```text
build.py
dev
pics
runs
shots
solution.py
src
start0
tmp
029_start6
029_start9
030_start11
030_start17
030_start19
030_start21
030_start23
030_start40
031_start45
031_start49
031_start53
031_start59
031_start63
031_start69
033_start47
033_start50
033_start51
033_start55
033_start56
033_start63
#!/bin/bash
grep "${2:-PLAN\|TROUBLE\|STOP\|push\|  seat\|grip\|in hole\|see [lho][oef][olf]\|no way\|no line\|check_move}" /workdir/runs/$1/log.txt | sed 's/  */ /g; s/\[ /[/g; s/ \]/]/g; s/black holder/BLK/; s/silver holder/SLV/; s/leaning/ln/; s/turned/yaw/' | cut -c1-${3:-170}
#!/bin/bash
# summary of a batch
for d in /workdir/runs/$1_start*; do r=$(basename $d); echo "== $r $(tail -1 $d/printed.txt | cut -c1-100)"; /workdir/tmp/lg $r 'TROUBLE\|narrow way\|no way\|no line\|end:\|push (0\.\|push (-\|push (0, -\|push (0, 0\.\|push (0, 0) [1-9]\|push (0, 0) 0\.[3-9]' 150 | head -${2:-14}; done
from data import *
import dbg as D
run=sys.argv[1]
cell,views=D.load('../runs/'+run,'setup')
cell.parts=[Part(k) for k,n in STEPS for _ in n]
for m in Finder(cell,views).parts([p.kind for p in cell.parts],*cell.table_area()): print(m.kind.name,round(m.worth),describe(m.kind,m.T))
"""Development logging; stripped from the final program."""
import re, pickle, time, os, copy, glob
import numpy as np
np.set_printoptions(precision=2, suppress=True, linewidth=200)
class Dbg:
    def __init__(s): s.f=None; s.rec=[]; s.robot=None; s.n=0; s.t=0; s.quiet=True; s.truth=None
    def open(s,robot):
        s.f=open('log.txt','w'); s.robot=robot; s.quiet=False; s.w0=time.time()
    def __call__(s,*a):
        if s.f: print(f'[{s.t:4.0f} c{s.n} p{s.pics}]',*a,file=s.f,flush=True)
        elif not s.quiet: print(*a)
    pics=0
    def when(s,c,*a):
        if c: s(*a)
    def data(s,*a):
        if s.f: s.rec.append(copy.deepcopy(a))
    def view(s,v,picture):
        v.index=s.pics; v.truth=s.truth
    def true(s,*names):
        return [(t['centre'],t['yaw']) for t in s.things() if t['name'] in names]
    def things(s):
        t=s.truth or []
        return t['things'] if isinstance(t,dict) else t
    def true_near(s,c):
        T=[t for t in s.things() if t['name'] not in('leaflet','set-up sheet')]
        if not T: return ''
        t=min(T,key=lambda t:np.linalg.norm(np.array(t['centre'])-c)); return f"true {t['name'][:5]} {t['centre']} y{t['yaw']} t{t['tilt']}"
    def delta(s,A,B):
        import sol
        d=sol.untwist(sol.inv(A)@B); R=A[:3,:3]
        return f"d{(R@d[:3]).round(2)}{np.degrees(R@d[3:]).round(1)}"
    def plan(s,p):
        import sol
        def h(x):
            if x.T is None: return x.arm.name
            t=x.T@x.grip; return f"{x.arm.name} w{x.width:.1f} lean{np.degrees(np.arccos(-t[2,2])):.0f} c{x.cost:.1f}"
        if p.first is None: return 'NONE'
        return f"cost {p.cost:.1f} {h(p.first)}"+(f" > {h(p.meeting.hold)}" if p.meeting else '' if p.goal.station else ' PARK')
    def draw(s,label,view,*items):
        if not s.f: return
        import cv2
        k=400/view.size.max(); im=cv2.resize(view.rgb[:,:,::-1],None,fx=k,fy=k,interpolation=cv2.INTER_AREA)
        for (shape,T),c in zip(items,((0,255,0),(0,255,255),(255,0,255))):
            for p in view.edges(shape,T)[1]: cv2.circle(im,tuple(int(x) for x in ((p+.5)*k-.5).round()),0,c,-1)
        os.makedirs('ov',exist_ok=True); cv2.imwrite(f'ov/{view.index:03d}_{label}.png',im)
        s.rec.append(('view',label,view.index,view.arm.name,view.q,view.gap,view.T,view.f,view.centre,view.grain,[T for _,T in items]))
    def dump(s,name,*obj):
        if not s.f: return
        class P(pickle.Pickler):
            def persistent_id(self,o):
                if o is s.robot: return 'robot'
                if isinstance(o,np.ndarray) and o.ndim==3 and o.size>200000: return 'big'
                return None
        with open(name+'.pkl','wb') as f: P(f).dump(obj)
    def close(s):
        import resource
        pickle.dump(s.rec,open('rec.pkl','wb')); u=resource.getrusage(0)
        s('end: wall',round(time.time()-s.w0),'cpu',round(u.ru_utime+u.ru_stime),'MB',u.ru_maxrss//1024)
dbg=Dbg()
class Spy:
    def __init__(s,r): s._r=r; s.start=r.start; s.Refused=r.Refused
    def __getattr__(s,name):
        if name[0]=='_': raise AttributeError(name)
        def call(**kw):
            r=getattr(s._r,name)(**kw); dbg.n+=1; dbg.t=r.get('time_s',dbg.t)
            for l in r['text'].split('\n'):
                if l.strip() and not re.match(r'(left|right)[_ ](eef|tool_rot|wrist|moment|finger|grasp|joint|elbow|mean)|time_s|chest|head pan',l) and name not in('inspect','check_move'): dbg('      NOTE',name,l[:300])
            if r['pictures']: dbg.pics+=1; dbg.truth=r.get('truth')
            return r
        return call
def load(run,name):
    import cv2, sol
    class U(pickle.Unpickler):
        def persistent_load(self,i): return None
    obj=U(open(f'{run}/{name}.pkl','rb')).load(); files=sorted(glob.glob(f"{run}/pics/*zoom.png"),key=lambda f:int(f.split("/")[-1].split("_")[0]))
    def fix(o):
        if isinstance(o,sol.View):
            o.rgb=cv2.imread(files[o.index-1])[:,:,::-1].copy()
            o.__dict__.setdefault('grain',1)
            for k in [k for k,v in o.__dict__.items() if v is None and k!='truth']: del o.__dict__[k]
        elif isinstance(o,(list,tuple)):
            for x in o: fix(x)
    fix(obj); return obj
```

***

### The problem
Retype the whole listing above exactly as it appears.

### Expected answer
```text
build.py
dev
pics
runs
shots
solution.py
src
start0
tmp
029_start6
029_start9
030_start11
030_start17
030_start19
030_start21
030_start23
030_start40
031_start45
031_start49
031_start53
031_start59
031_start63
031_start69
033_start47
033_start50
033_start51
033_start55
033_start56
033_start63
#!/bin/bash
grep "${2:-PLAN\|TROUBLE\|STOP\|push\|  seat\|grip\|in hole\|see [lho][oef][olf]\|no way\|no line\|check_move}" /workdir/runs/$1/log.txt | sed 's/  */ /g; s/\[ /[/g; s/ \]/]/g; s/black holder/BLK/; s/silver holder/SLV/; s/leaning/ln/; s/turned/yaw/' | cut -c1-${3:-170}
#!/bin/bash
# summary of a batch
for d in /workdir/runs/$1_start*; do r=$(basename $d); echo "== $r $(tail -1 $d/printed.txt | cut -c1-100)"; /workdir/tmp/lg $r 'TROUBLE\|narrow way\|no way\|no line\|end:\|push (0\.\|push (-\|push (0, -\|push (0, 0\.\|push (0, 0) [1-9]\|push (0, 0) 0\.[3-9]' 150 | head -${2:-14}; done
from data import *
import dbg as D
run=sys.argv[1]
cell,views=D.load('../runs/'+run,'setup')
cell.parts=[Part(k) for k,n in STEPS for _ in n]
for m in Finder(cell,views).parts([p.kind for p in cell.parts],*cell.table_area()): print(m.kind.name,round(m.worth),describe(m.kind,m.T))
"""Development logging; stripped from the final program."""
import re, pickle, time, os, copy, glob
import numpy as np
np.set_printoptions(precision=2, suppress=True, linewidth=200)
class Dbg:
    def __init__(s): s.f=None; s.rec=[]; s.robot=None; s.n=0; s.t=0; s.quiet=True; s.truth=None
    def open(s,robot):
        s.f=open('log.txt','w'); s.robot=robot; s.quiet=False; s.w0=time.time()
    def __call__(s,*a):
        if s.f: print(f'[{s.t:4.0f} c{s.n} p{s.pics}]',*a,file=s.f,flush=True)
        elif not s.quiet: print(*a)
    pics=0
    def when(s,c,*a):
        if c: s(*a)
    def data(s,*a):
        if s.f: s.rec.append(copy.deepcopy(a))
    def view(s,v,picture):
        v.index=s.pics; v.truth=s.truth
    def true(s,*names):
        return [(t['centre'],t['yaw']) for t in s.things() if t['name'] in names]
    def things(s):
        t=s.truth or []
        return t['things'] if isinstance(t,dict) else t
    def true_near(s,c):
        T=[t for t in s.things() if t['name'] not in('leaflet','set-up sheet')]
        if not T: return ''
        t=min(T,key=lambda t:np.linalg.norm(np.array(t['centre'])-c)); return f"true {t['name'][:5]} {t['centre']} y{t['yaw']} t{t['tilt']}"
    def delta(s,A,B):
        import sol
        d=sol.untwist(sol.inv(A)@B); R=A[:3,:3]
        return f"d{(R@d[:3]).round(2)}{np.degrees(R@d[3:]).round(1)}"
    def plan(s,p):
        import sol
        def h(x):
            if x.T is None: return x.arm.name
            t=x.T@x.grip; return f"{x.arm.name} w{x.width:.1f} lean{np.degrees(np.arccos(-t[2,2])):.0f} c{x.cost:.1f}"
        if p.first is None: return 'NONE'
        return f"cost {p.cost:.1f} {h(p.first)}"+(f" > {h(p.meeting.hold)}" if p.meeting else '' if p.goal.station else ' PARK')
    def draw(s,label,view,*items):
        if not s.f: return
        import cv2
        k=400/view.size.max(); im=cv2.resize(view.rgb[:,:,::-1],None,fx=k,fy=k,interpolation=cv2.INTER_AREA)
        for (shape,T),c in zip(items,((0,255,0),(0,255,255),(255,0,255))):
            for p in view.edges(shape,T)[1]: cv2.circle(im,tuple(int(x) for x in ((p+.5)*k-.5).round()),0,c,-1)
        os.makedirs('ov',exist_ok=True); cv2.imwrite(f'ov/{view.index:03d}_{label}.png',im)
        s.rec.append(('view',label,view.index,view.arm.name,view.q,view.gap,view.T,view.f,view.centre,view.grain,[T for _,T in items]))
    def dump(s,name,*obj):
        if not s.f: return
        class P(pickle.Pickler):
            def persistent_id(self,o):
                if o is s.robot: return 'robot'
                if isinstance(o,np.ndarray) and o.ndim==3 and o.size>200000: return 'big'
                return None
        with open(name+'.pkl','wb') as f: P(f).dump(obj)
    def close(s):
        import resource
        pickle.dump(s.rec,open('rec.pkl','wb')); u=resource.getrusage(0)
        s('end: wall',round(time.time()-s.w0),'cpu',round(u.ru_utime+u.ru_stime),'MB',u.ru_maxrss//1024)
dbg=Dbg()
class Spy:
    def __init__(s,r): s._r=r; s.start=r.start; s.Refused=r.Refused
    def __getattr__(s,name):
        if name[0]=='_': raise AttributeError(name)
        def call(**kw):
            r=getattr(s._r,name)(**kw); dbg.n+=1; dbg.t=r.get('time_s',dbg.t)
            for l in r['text'].split('\n'):
                if l.strip() and not re.match(r'(left|right)[_ ](eef|tool_rot|wrist|moment|finger|grasp|joint|elbow|mean)|time_s|chest|head pan',l) and name not in('inspect','check_move'): dbg('      NOTE',name,l[:300])
            if r['pictures']: dbg.pics+=1; dbg.truth=r.get('truth')
            return r
        return call
def load(run,name):
    import cv2, sol
    class U(pickle.Unpickler):
        def persistent_load(self,i): return None
    obj=U(open(f'{run}/{name}.pkl','rb')).load(); files=sorted(glob.glob(f"{run}/pics/*zoom.png"),key=lambda f:int(f.split("/")[-1].split("_")[0]))
    def fix(o):
        if isinstance(o,sol.View):
            o.rgb=cv2.imread(files[o.index-1])[:,:,::-1].copy()
            o.__dict__.setdefault('grain',1)
            for k in [k for k,v in o.__dict__.items() if v is None and k!='truth']: del o.__dict__[k]
        elif isinstance(o,(list,tuple)):
            for x in o: fix(x)
    fix(obj); return obj
```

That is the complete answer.